Racing takes on a new level of importance when the fans have a connection to the people and horses involved in the sport. Royal Charley and jockey Tommy Molina are led into the winner's circle at Great Lakes Downs.

Racing takes on a new level of importance when the fans have a connection to the people and horses involved in the sport. Royal Charley and jockey Tommy Molina are led into the winner's circle at Great Lakes Downs.

A lot of discussion has taken place lately regarding horse racing’s position in the general public’s consciousness compared to those of other major sports.

For those of you who have not been keeping tabs on the situation, racing is so far behind the big four sports (I still count hockey, damn it), it makes Nicanor’s finish look like a neck and neck stretch duel (zing!). The issue has been discussed in the Blogosphere and at the industry meetings, and it seems as though everyone involved is trying to figure out the best way to catch up.        

I can’t say I have an answer. I’m not the one getting paid the big bucks to figure these things out. What I do have is a point of improvement (with an assist from a previous comment by Amateurcapper) that someone with more time, energy and resources than I could use to increase awareness for the sport and perhaps boost the handle a bit.

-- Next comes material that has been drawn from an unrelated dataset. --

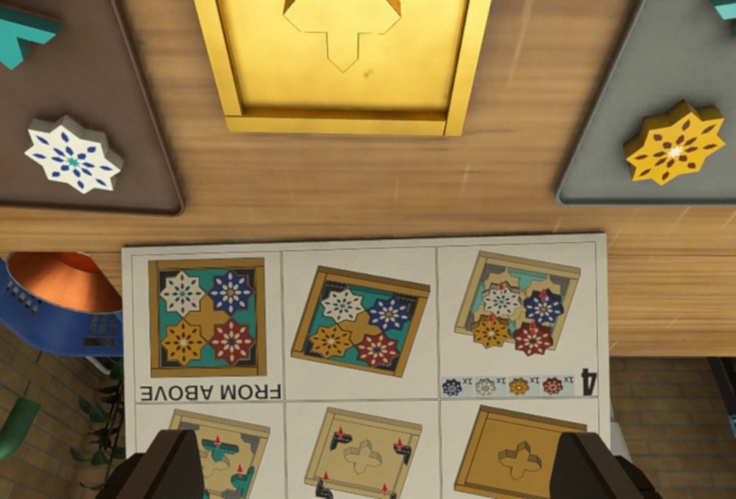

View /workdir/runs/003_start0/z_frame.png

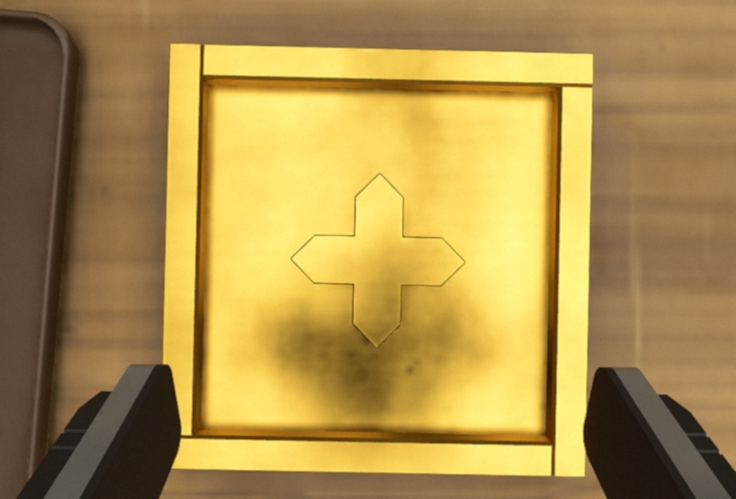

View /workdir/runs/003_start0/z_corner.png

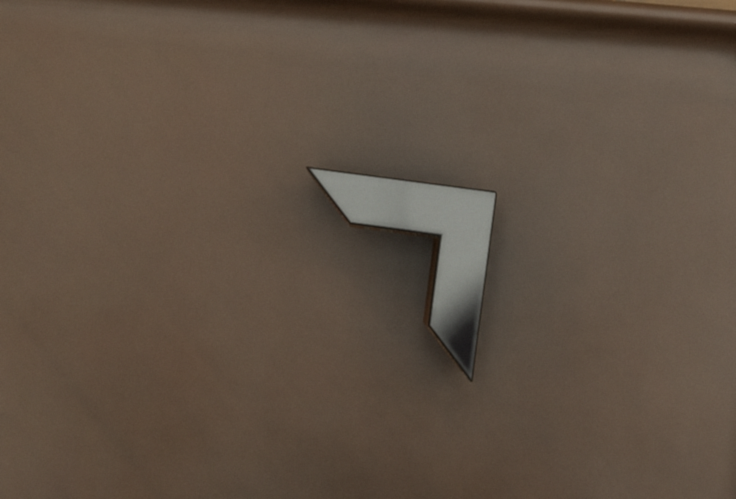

One of the big reasons racing lingers behind the major sports, both team and individual, is because fans are given little reason to follow their favorite horses and people outside of the few minutes they have have a ticket in their hand with the horse’s number. More effort must be made to get the fans to personally identify with some aspect of the game – to follow a horse or a stable with such passion that said horse or stable comes to represent the people that cheer them on. Once their stake in the game becomes something more than monetary, the fans will keep coming back.

The reason the major team sports have their fanbases is because their operations represent cities, states and other geographic regions. Whether or not people identify with the players themselves, they identify with the colors and logos on their jerseys and what they stand for. If the Dallas Mavericks suddenly became Mark Cuban’s Mavericks and only considered their hometown a loose base of operations, the people of Dallas would likely care significantly less about the team.

As for the individual sports, the majority of the fanbases tend to follow particular athletes for two reasons: 1) Sheer dominance (Muhammad Ali, Tiger Woods, The Williams Sisters), or 2) The fan hails from the same city/country as the athlete (Every athlete to have competed in the Olympic Games. Would anyone in the U.S. care about Michael Phelps if he came from Latvia?).

The exception to this rule is NASCAR, but you already know how I feel about NASCAR.

Now that we have identified what draws the fans in, we must examine what the sport of horse racing offers that can generate that same passion.

The obvious answer to this problem is ownership. The races take on a whole new meaning when one of your own is in the gates, and with partnerships and syndicates on the rise and horses going for firesale prices at the sales, opportunities to get in the game are becoming more and more plentiful. Of course, with the current state of the economy, owning even part of a horse is nearly impossible to justify financially for the average person, even at the lowest levels.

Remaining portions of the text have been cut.